With his flesh-eating shamblers, George Romero added zombies to the Halloween lexicon. But zombies, like many legendary creatures, have a loose basis in fact and, at least according to the movies (perhaps not your best source of cultural reference), Haitian voodoo practice. There is, however, at least one documented case of a man actually having lived as a zombie. As recently as 2005, outbreaks of “zombism” in Cambodia and (more humorously) in Halifax have occurred. If you’re of a more philosophical bent, you might want to see what philosophers have to say about the experience of zombism. I think the philosophers are thinking too hard.


It’s a scary Web out there

From here, it’s all gravy. If you’re interested in shape changers, you can learn about real werewolves or read stories about those that have tramped through America’s heartland. You might want to visit one of America’s most haunted places. Or you might enjoy a glimpse into the 19th century art of spirit photography, an outgrowth of the era’s obsession with spiritualism and séances, in which the most unlikely looking of ghosts could be seen in formal portraits.

But if you prefer a quieter Halloween, one in which the spooks are only in your mind, there’s no reason you can’t stick with more traditional Halloween activities. Find a good source for ghost stories at www.halloweenghoststories.com. Let librarian Nancy Pearl, author of “Book Lust,” recommend the best ghost stories she has ever found. The Paranormal Stories blog, which covers the weird year round, has declared this October Vampire month, and will be covering the subject regularly. And The Moonlit Road offers stories and folktales of Southern ghosts in text or audio format, so you can listen or read to your heart’s (dis)content.

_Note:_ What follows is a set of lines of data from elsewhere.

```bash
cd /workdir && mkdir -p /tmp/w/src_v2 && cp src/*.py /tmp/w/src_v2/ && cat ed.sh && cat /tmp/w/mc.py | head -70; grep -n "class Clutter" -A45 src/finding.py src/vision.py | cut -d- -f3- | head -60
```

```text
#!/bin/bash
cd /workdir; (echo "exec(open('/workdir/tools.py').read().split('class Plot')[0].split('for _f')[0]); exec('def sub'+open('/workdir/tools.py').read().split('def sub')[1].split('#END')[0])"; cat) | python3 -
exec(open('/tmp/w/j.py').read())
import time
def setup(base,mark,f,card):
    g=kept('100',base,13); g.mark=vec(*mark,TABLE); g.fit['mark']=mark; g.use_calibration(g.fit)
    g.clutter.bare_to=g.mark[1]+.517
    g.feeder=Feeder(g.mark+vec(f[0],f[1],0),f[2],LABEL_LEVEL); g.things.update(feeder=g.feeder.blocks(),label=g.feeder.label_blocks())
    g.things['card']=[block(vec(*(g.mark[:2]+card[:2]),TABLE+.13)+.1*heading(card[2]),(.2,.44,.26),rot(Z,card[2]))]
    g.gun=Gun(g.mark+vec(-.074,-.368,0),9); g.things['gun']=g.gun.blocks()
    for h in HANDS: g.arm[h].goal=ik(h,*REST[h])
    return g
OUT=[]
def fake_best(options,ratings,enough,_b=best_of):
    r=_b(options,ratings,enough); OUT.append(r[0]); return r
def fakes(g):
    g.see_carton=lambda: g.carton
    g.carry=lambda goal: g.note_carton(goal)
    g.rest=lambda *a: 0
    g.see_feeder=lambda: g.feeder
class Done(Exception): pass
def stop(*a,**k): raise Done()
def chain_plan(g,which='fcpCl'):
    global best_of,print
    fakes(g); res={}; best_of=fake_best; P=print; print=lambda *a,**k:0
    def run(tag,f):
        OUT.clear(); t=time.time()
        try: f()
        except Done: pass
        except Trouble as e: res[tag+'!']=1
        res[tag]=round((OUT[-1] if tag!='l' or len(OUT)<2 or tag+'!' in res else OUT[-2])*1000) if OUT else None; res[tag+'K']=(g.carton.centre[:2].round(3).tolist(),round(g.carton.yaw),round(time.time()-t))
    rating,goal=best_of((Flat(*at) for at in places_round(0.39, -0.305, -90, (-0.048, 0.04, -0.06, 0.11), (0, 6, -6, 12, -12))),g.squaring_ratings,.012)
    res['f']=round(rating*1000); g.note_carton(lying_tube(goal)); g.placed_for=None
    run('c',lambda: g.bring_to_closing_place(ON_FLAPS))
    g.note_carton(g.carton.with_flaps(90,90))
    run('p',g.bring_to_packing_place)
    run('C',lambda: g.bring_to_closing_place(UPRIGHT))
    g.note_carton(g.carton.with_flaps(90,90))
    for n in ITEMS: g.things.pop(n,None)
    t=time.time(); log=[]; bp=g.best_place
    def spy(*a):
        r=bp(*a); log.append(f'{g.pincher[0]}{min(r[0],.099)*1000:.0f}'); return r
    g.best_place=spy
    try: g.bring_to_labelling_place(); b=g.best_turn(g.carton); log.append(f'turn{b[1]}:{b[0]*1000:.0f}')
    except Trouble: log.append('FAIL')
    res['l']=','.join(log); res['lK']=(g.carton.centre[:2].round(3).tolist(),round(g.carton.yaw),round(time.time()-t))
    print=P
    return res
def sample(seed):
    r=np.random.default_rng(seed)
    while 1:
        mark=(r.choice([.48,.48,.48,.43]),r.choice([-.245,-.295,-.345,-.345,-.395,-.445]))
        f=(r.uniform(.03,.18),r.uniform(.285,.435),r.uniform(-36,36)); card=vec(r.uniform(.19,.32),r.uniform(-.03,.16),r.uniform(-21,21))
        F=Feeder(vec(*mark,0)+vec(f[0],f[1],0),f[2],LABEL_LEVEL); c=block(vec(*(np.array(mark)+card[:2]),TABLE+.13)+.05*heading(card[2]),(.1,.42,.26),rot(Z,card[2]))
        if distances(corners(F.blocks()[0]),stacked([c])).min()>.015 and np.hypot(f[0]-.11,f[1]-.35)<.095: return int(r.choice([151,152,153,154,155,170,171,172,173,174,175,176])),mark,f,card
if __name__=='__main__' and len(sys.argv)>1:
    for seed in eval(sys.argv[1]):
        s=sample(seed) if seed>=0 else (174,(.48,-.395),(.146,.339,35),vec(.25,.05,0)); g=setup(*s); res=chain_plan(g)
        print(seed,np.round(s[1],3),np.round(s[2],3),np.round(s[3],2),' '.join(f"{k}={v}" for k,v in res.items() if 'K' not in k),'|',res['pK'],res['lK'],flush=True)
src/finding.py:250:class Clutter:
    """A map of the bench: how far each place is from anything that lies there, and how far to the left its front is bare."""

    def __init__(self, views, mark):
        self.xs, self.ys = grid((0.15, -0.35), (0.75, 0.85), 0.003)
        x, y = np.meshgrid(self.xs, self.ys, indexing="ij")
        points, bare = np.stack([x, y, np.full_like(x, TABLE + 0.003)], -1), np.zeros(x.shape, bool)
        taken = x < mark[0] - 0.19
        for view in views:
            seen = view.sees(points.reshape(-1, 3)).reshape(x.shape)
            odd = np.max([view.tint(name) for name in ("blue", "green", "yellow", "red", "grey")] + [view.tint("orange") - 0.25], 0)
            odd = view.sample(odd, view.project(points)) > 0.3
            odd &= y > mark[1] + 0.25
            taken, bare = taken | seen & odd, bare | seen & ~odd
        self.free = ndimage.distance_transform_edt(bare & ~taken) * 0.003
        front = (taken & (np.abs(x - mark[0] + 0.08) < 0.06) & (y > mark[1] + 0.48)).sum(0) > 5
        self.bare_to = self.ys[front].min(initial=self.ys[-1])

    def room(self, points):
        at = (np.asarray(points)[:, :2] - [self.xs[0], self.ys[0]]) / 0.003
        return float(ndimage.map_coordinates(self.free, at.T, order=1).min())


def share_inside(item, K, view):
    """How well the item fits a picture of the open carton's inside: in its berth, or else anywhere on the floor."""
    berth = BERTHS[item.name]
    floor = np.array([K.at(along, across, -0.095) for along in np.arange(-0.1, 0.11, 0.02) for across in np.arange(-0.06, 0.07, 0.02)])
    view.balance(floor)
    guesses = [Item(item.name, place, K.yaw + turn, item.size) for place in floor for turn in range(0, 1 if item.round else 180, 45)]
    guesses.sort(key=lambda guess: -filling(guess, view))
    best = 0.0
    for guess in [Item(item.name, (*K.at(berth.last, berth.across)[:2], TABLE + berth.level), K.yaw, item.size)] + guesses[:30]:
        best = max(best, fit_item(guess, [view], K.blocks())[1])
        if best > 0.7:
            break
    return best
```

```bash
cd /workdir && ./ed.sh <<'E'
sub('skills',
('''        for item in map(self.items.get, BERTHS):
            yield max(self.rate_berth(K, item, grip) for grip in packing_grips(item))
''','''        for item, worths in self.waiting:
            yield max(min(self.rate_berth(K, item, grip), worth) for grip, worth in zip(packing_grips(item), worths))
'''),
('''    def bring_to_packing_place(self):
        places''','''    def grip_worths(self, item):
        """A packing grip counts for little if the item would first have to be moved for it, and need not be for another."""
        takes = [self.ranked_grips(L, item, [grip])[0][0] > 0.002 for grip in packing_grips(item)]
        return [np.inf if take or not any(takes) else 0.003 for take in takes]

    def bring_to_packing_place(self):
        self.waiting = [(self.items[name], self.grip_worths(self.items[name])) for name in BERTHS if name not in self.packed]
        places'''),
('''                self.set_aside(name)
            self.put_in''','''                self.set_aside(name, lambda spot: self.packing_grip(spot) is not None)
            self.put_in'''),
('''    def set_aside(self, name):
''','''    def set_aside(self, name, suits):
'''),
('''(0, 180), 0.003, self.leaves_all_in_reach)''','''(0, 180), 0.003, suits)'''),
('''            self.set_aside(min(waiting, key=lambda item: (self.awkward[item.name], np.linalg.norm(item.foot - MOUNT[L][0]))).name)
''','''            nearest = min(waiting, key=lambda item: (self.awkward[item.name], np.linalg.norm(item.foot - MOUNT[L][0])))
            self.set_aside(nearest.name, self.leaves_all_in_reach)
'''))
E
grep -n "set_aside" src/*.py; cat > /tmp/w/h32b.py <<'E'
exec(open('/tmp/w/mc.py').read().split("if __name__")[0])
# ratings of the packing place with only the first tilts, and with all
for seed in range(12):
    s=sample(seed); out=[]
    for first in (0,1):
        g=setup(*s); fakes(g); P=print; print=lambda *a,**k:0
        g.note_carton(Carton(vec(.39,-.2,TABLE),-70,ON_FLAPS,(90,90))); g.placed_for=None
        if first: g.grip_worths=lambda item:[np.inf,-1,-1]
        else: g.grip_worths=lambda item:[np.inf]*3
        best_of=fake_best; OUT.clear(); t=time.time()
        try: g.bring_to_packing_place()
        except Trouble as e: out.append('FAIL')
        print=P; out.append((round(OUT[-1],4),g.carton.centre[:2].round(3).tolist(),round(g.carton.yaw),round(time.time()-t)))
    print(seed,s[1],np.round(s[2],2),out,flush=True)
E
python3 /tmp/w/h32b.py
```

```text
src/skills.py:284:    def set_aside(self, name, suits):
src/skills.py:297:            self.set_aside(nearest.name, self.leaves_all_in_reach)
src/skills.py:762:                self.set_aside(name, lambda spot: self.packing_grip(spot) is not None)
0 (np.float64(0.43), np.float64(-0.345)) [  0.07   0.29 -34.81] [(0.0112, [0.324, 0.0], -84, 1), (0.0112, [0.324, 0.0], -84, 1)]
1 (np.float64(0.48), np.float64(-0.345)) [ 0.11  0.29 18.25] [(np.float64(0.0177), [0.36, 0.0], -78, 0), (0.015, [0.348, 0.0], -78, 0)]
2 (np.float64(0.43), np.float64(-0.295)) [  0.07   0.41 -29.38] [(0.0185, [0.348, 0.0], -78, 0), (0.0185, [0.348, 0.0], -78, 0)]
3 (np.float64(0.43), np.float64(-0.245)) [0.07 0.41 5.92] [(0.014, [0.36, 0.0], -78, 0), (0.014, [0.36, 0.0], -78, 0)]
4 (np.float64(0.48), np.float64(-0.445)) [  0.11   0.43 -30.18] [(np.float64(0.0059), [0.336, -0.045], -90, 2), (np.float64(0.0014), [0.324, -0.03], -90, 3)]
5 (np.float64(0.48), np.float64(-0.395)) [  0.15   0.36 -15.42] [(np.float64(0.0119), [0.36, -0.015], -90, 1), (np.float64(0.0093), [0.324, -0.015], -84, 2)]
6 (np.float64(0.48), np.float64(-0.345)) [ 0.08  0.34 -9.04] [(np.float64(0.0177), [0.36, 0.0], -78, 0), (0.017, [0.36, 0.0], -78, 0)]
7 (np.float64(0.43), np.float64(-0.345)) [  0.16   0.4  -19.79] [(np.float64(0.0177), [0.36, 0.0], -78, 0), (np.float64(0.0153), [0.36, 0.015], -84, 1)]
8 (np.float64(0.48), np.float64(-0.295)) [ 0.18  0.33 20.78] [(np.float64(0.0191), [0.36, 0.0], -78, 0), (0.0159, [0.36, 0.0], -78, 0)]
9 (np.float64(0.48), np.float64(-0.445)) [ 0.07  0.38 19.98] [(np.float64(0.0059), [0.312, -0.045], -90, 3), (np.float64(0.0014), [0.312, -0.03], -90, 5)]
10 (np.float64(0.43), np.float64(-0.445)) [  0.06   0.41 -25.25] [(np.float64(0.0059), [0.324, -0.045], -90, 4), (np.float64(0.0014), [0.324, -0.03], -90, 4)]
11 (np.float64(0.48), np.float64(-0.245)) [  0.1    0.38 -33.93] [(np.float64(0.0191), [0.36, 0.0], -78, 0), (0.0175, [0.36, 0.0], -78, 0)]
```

Of course, if you’re looking for a scary audio experience, you should probably start with the granddaddy of them all: Orson Welles’ Mercury Theater on the Air production of “The War of the Worlds” (MP3| RealAudio). This is the one that threw 1938 America into an uproar on Halloween eve, convinced that New Jersey was overrun by invaders from Mars. Get the background on the broadcast before you listen, then step back in time to an era when radio was king and even the weirdest, spookiest things were possible.


Janna Silverstein is a New York expatriate living in Seattle. She has written articles on subjects from travel to technology for Microsoft Magazine, Expedia.com, and Microsoft Security at Home among others. She has never seen a ghost but can’t resist a good haunted house at Halloween.